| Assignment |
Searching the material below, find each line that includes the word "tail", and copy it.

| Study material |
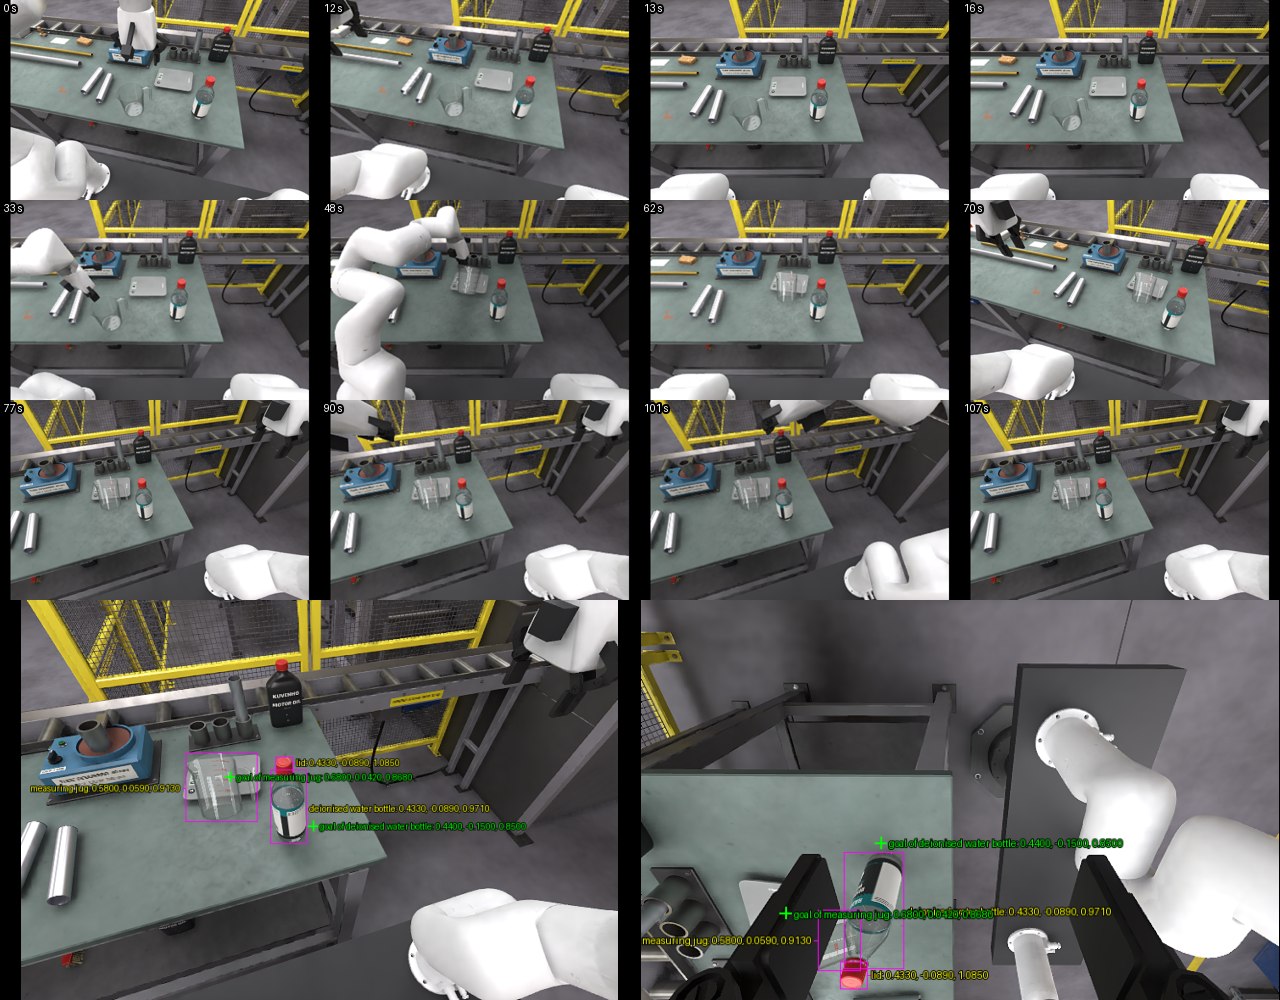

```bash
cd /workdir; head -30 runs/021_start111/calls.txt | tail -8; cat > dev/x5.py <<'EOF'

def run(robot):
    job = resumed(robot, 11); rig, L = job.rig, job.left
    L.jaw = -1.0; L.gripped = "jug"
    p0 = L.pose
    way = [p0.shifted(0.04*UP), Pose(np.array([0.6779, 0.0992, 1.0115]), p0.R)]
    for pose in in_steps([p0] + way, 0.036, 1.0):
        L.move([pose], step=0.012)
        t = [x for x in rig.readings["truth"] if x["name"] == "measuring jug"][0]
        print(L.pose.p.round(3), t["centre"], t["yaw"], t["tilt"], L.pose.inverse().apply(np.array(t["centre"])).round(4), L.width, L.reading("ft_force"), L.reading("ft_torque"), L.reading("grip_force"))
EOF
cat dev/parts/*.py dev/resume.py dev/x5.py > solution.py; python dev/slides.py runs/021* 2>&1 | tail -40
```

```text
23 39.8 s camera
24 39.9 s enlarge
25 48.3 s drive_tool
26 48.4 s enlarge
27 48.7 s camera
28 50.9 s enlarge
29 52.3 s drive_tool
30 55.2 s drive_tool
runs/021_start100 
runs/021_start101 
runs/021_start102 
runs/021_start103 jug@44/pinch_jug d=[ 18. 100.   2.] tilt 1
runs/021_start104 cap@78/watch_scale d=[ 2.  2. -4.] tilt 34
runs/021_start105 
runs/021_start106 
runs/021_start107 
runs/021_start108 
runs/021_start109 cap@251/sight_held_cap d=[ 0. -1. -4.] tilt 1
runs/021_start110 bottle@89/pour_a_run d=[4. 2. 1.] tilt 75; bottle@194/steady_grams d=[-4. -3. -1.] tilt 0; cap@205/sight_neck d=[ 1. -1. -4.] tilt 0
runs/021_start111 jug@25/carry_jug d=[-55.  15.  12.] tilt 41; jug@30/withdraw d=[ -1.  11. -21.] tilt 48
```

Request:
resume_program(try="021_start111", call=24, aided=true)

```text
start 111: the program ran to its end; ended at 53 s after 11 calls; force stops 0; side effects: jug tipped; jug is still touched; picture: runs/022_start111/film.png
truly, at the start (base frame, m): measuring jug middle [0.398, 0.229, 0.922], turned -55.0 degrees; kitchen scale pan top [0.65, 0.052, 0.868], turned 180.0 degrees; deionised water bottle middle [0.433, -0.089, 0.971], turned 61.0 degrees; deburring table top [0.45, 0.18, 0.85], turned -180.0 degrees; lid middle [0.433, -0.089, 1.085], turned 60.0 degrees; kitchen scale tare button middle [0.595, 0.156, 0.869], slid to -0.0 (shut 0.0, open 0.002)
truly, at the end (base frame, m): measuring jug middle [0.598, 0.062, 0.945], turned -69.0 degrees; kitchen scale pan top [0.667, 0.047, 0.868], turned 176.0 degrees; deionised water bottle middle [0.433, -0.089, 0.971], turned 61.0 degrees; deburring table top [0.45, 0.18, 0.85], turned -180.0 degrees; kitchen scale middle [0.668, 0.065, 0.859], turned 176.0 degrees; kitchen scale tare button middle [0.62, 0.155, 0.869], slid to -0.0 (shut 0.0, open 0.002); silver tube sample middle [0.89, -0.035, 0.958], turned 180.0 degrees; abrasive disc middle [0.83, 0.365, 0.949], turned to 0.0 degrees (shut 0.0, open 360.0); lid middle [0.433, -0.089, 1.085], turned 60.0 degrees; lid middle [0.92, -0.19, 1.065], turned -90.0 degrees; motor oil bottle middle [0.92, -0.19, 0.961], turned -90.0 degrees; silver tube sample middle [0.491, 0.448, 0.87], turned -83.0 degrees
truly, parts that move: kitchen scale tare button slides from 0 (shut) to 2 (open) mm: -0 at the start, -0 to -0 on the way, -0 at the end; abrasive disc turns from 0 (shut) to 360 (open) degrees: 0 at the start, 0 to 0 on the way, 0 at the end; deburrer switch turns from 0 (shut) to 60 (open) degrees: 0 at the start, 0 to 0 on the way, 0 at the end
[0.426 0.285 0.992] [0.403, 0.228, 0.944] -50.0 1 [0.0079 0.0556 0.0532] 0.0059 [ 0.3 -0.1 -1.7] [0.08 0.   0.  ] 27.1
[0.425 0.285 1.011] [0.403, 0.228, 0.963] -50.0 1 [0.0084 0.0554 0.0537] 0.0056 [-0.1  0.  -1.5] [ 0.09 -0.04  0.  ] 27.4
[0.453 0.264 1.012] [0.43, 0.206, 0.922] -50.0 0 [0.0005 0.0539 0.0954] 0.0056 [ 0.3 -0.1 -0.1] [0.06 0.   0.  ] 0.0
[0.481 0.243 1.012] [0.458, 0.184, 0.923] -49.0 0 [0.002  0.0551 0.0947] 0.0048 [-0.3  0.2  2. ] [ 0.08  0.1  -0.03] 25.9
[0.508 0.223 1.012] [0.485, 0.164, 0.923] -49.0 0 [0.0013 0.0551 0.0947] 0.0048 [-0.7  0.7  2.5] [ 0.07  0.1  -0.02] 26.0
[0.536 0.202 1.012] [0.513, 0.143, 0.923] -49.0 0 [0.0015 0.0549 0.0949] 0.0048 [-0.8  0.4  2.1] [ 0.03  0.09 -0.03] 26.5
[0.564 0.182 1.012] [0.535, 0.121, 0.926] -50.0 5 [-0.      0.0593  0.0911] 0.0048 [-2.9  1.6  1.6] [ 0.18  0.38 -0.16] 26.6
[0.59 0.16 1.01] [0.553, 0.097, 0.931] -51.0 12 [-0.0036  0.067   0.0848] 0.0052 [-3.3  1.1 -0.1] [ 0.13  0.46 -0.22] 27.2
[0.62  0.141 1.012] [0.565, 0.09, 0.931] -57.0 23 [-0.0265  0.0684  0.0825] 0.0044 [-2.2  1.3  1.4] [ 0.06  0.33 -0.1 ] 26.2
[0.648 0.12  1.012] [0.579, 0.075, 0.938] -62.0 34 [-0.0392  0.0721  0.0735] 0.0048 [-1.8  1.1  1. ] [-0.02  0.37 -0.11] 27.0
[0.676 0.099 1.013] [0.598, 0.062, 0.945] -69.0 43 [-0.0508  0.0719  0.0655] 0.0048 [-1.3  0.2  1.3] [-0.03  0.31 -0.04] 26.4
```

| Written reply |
cd /workdir; head -30 runs/021_start111/calls.txt | tail -8; cat > dev/x5.py <<'EOF'
cat dev/parts/*.py dev/resume.py dev/x5.py > solution.py; python dev/slides.py runs/021* 2>&1 | tail -40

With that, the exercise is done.